最近は持ち家を活用した住み替えや、”増築”ならぬ”減築”など、ライフスタイルに合った住まいを手に入れる選択肢が増えています。
例えば、我が家の例でお話をすると、
子供3人、2階建て、近所に小・中学校、大きな公園もあって子育てには快適☆
けれども、駅からは徒歩15分…
子育てはしやすいけれど、子供達が独立したら便利な駅前のマンションがいいなぁ
とか、
部屋数はいらないから、平屋で広々と使いたいなぁ
とか、そういう想いを実現できる方法がたくさんあるのです。
その一つとして、「移住・住み支援機構」のマイホーム借り上げ制度があります。
仕組みは、機構がマイホームを借り上げてくれて第三者に転貸し、その転貸収入から家賃を支払ってくれるというものです。

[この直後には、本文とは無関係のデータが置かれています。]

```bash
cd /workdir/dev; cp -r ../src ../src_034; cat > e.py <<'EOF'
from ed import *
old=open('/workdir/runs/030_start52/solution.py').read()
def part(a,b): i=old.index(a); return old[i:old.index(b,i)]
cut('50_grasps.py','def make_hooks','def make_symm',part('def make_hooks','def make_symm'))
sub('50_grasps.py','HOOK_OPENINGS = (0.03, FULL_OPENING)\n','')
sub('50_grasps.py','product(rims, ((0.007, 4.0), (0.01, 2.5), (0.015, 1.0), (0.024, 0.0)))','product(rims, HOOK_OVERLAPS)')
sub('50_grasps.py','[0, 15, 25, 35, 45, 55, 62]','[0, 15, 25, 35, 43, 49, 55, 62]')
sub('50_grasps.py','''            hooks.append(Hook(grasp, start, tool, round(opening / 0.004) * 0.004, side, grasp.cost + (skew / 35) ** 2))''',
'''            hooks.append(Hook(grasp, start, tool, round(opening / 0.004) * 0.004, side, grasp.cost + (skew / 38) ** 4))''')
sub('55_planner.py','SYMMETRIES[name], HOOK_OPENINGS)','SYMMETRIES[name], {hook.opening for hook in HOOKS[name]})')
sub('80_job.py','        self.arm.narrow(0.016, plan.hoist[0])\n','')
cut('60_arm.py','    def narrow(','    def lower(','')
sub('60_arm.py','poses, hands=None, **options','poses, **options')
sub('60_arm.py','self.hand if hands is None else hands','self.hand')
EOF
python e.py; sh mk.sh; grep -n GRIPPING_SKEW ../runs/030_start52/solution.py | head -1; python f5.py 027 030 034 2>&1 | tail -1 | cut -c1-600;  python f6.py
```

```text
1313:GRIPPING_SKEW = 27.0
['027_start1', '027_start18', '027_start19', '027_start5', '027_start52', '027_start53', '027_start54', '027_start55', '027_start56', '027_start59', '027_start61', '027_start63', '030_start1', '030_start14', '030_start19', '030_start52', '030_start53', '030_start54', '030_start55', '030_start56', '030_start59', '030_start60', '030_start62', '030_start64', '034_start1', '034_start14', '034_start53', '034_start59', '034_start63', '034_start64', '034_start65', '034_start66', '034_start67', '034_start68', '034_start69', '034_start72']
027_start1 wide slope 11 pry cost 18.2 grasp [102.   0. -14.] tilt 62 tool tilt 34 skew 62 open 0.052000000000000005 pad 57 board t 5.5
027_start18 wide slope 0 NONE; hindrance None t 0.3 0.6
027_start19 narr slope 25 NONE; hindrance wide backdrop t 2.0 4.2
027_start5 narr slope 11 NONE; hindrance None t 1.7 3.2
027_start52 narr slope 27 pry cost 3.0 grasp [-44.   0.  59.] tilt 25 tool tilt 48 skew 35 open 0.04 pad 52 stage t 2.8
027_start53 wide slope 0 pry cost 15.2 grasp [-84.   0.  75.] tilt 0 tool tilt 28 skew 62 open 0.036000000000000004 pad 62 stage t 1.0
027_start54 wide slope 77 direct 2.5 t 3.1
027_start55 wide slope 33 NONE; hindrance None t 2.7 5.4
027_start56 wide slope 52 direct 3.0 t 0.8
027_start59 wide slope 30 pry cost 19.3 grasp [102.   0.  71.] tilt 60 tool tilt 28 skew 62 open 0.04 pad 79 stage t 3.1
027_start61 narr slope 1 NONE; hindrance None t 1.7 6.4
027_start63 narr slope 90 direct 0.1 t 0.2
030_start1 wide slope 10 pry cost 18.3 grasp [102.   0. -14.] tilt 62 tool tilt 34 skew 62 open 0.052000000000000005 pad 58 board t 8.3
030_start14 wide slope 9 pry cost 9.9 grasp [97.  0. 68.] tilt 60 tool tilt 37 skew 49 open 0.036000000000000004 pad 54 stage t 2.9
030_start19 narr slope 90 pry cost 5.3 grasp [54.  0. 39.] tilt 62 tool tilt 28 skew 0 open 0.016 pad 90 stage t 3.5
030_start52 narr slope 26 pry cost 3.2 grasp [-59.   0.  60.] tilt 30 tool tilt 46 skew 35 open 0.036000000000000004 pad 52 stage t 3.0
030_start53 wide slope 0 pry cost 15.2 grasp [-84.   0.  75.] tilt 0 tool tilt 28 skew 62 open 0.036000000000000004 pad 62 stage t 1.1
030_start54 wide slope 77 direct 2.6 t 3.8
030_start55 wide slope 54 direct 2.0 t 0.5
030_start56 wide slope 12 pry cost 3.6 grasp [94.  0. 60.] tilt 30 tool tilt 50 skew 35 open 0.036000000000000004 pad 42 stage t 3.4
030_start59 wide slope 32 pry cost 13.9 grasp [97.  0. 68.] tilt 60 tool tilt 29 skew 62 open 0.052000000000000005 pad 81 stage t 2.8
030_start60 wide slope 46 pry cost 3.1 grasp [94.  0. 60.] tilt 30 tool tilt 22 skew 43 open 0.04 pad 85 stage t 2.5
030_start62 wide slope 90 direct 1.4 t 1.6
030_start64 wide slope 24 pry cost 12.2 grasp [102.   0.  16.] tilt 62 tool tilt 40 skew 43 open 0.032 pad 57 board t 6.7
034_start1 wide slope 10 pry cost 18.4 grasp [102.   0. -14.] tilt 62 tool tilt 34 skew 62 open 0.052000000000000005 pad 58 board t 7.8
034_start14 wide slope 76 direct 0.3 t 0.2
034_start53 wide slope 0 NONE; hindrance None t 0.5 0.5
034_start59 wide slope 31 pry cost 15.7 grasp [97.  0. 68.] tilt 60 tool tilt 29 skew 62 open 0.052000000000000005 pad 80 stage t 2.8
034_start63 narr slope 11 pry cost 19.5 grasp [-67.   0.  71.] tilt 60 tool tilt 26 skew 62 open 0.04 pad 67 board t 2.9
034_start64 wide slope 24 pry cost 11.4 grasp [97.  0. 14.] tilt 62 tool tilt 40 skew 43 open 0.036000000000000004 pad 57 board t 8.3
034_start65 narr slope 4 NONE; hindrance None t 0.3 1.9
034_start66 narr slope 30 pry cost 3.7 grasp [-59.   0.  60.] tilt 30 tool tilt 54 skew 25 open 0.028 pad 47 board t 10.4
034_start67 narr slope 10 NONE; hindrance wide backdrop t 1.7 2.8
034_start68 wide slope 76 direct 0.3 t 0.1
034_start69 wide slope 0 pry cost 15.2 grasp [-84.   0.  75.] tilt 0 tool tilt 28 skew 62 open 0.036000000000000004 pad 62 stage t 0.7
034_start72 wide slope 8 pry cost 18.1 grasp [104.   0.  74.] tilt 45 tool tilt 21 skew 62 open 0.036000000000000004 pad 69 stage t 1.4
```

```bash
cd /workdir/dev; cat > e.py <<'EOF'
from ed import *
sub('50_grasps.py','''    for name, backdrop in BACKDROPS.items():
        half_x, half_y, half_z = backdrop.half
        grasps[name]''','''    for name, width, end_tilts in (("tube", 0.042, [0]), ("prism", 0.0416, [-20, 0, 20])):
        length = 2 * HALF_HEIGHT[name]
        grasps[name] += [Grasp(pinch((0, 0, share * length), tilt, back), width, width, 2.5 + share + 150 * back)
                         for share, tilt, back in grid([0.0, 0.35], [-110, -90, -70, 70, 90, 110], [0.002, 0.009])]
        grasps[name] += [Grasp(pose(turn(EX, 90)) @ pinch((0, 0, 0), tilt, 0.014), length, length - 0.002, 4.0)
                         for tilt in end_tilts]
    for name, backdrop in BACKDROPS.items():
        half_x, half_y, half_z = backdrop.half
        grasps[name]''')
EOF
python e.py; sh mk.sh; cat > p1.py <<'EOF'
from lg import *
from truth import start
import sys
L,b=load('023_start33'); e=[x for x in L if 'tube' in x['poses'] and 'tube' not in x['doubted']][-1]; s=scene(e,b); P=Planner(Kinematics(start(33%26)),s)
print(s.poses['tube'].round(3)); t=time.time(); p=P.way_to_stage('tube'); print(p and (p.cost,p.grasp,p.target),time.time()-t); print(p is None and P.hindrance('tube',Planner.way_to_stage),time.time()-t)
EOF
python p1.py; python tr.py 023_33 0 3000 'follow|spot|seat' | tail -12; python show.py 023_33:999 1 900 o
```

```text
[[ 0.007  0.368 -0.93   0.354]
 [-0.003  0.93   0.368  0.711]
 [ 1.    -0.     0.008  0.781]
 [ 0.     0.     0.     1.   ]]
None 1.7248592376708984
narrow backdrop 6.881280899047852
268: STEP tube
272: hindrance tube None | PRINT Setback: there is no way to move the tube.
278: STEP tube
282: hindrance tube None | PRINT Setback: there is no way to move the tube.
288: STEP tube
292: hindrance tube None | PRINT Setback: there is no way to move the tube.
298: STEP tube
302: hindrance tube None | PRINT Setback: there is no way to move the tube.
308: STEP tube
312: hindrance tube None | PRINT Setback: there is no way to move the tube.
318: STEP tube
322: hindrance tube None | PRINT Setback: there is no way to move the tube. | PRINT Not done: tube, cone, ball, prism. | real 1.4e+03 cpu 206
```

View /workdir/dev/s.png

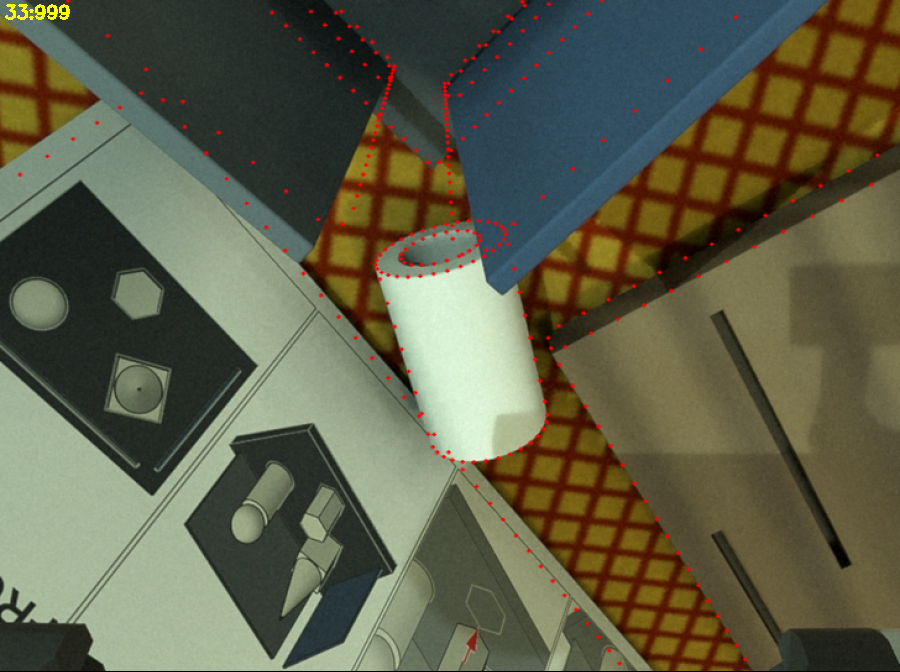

実際にホームページを見て驚いたのが、なんと家賃保証があるのです。
たとえ空室でも家賃が支払われるので、とても安心ですよね。
この制度は、シニア層が持つ住宅を周辺の家賃相場よりもやや安く、子育て世代に貸す目的で2006年にできました。
借り手がつかなくても家賃の保障があるので、年金収入を補う事もできます。
また、借り上げは終身型と期間指定型があるので、家に戻る事も可能です。
せっかく購入したマイホーム、住みにくくなってきたけど売るのはちょっと・・・
と思ってる方がいれば是非教えてあげたいです。
次回は、住み替えパート2〜減築〜について書いてみたいと思います。